Caixin Insight: New Infrastructure and Old Street Stalls
Hainan free trade zone
The State Council and Central Committee released a major plan on Monday to turn Hainan into a free trade port. Caixin has a rundown of the top 60 measures available in English and Chinese here.
They include
- tax breaks and softer regulation that will make foreign trade and investment easier
- measures to facilitate foreign investment, business, travel and employment
- a greater deal of liberty for the provincial development and reform commission, including to choose its own projects and approve issuance of foreign-denominated bonds
- Ship registry and air traffic facilitations
The initiative has backing from the very top as a pet project of President Xi’s, and is distinct from free trade zones in other places; it is broader and covers more than just trade in goods, opening regulation surrounding investment, finance and trade, employment, and more. Wang Yang, a former vice premier, described it as a “special economic area with the highest level of openness in the world.” The free trade port designation will also support Hainan’s ability to engage in intermediary trade, which helped fuel the rise of Hong Kong and Singapore as major hubs, and must be facilitated by financial opening.

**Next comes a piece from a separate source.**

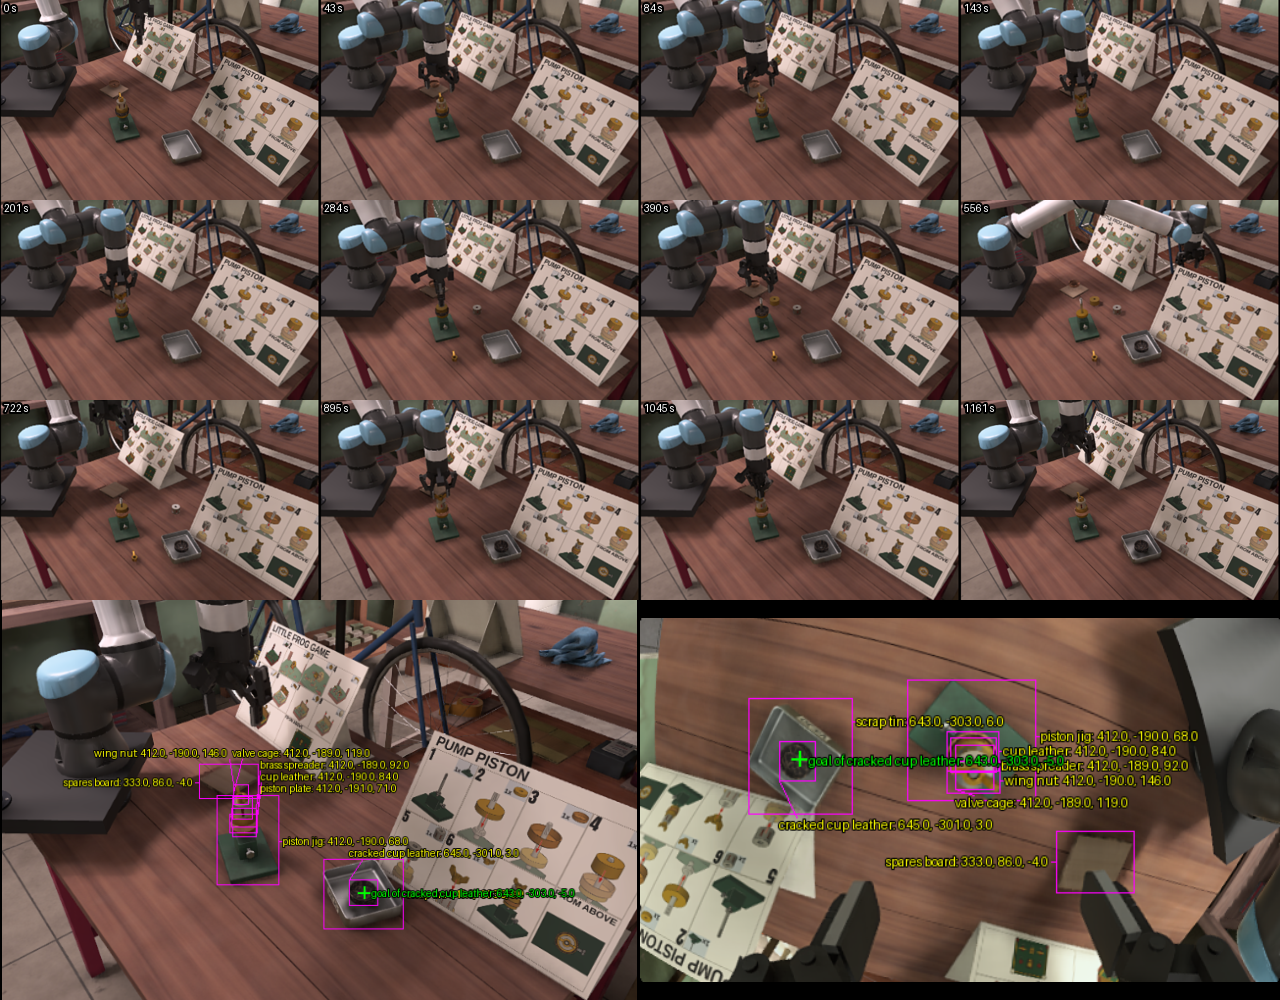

The Hainan free trade port also ventured further than China’s other FTZs, in that Hainan opened up some of the items on the “negative list” for foreign investment in other FTZs, such as higher education and telecom. For the first time China allowed foreign higher education institutions to operate independently in China without the need of a local partner. Telecommunications was another taboo area for foreign companies, opening basic telecom and the value-added telecom services, the latter encompasses a broad range of tech services, will give foreign tech companies the precious opportunity to access the China market.
The zone will be China’s closest yet to “three zero” (zero tariff, zero barrier, zero subsidy) trade policies that are becoming a trend internationally and came to the fore last year when advocated by Huang Qifan, executive vice president of the China Center for International Economic Exchange.
One challenge the zone may face, however, is internal competition — Shanghai has tried and mostly failed so far to develop intermediary trade in its Lingang New Area FTZ, and the country already has 18 FTZs, so Hainan will need to differentiate itself.
Monthly Caixin Indexes
Manufacturing PMI
-Rose to 50.7 from 49.4 in April
-The reading was the highest since January, before the Covid-19 outbreak took hold in the country, and adds to evidence the country’s vast manufacturing sector is regaining momentum after economic data for April — including fixed-asset investment, industrial output and retail sales — showed the slump in the first quarter is being reversed.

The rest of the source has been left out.